GPS disciplined oscillator

I needed a frequency reference for my projects (gpsdo style) at 10 MHz

Fast forward:

There are two designs (and i have build them both) that work out of the box and are stable enough for my measurement

This one is FLL based https://www.instructables.com/id/GPSDO-YT-10-Mhz-Lcd-2×16-With-LED/

This one is PLL based

https://www.eevblog.com/forum/projects/lars-diy-gpsdo-with-arduino-and-1ns-resolution-tic/

Pros and cons

The FLL has a correction every 1000s /around 16 minutes. Assuming no temperature changes and small drift of the OCXO is more than enough

The PLL based is more sophisticated can also has a quick adjustment to any frequency change

Don’t spend time at all trying to adjust the NEO to produce 10 MHz as output

LARS GPS DO Notes

Remote the autoreset of the Arduino: 10uF cap between Rst and Gnd is the recommended way to temporarily disable autoreset.

I had an OCXO with sine wave output and DC Offset. Had to remote it with a 100nF capacitor and use one of the gates of the 74AC04/74AC14 to amplify it.

74AC04 => 10 MHz to pin 13, output of pin 12 (filtered) 10 MHz to Pin 1/Pin 3
Output Pin2/Pin4 with 100 ohm in parallel and a small filter ->Sinewave
Another one in out TTL out

Bypass cap 4.7uF/ 10uF close to the OCXO

LM35 filtering: Low pass filter, 68 Ohm in series with the data line and a 10uF capacitor to ground.

Running for the first time:

After 5 minutes with the OCXO warmed up, Press: “h1” and check the field diff_ns. (the same for h63535)

h1 => diff_ns => 1500
h65535 => diff_ns -1400
sum = 2900
gain = 65535/2900 => g22
g22
s1
r

Frequency accuracy

Just to get an idea of what ppm means vs seconds per month..

10MHz (with 100 ppm)
=> 10MHz +- 1000 Hz
=> 100 ppm => 100/1000000 total error on a day is 86400 * 1e-4 => 8.64 seconds per day => 259.2 seconds per month

10MHz (with 10 ppm)
=> 10MHz +- 100Hz
=> 10 ppm => 10/1000000 total error on a day is 86400 * 1e-5 => 0.864 second per day = > 25.92 seconds per month

10MHz (with 1 ppm)
=> 10MHz +- 10Hz
=> 1 ppm => 1/10000000 total error on a day is 86400 * 1e-6 => 0.0864 second per day = > 2.592 seconds per month

10MHz (with 0.1 ppm)
=> 10MHz +- 1Hz
=> 0.1 ppm => 0.1/1000000 total error on a day is 86400 * 1e-7 => 0.00864 second per day = > 0.2592 seconds per month

10MHz (with 0.01 ppm)
=> 10MHz +- 0.1Hz
=> 0.01 ppm => 0.01/1000000 total error on a day is 86400 * 1e-7 => 0.000864 second per day = > 0.02592 seconds per month

In addition having a 10MHz frequency reference (which can be divided also to 1MHz, 100KHz, 10KHz, 1KHz and 100Hz) is a nice to have tool on the bench.

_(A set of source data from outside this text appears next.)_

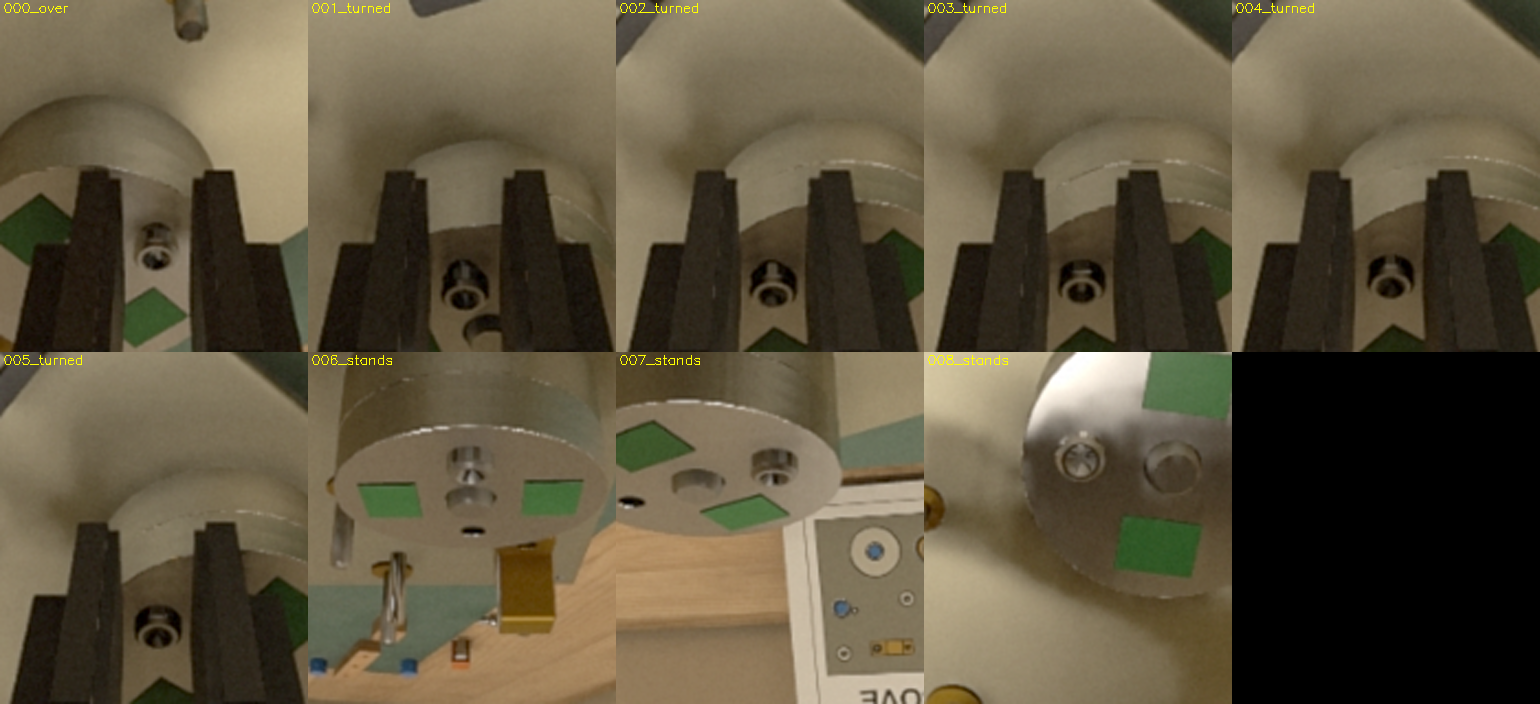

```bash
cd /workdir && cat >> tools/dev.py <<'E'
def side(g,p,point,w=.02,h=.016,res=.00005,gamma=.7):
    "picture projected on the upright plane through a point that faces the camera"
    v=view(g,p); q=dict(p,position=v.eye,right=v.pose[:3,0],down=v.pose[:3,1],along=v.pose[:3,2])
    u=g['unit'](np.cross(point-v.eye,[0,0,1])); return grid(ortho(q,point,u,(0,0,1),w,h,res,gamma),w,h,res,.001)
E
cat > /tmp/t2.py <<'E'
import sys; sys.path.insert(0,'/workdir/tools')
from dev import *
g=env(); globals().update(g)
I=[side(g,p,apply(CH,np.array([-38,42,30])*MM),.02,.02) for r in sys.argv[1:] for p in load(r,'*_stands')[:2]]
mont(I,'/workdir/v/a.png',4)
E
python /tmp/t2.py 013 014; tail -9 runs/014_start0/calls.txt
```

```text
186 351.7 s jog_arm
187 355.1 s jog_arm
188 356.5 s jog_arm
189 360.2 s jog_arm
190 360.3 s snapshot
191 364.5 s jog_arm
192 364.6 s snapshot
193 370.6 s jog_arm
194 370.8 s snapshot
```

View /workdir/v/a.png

I decided to split it into two phases:
First get a 10 MHz signal from the GPS to try it using the PPS output,
Second switch the PPS to 1Hz and make it a real GPS DO with the my Isotemp OCXO-131

For my GPS locked Frequency Reference Standard 🙂 i bought a u-blox NEO-7M Module (uBlox Neo-7M GPS)

https://www.aliexpress.com/item/Ublox-NEO-7M-Flight-Controller-GPS-Module-Built-in-Data-Memory-Replace-NEO-6M/32279486485.html for 13 USD.

u-blox makes great GPS receivers and getting a module should speed up the breadboard design.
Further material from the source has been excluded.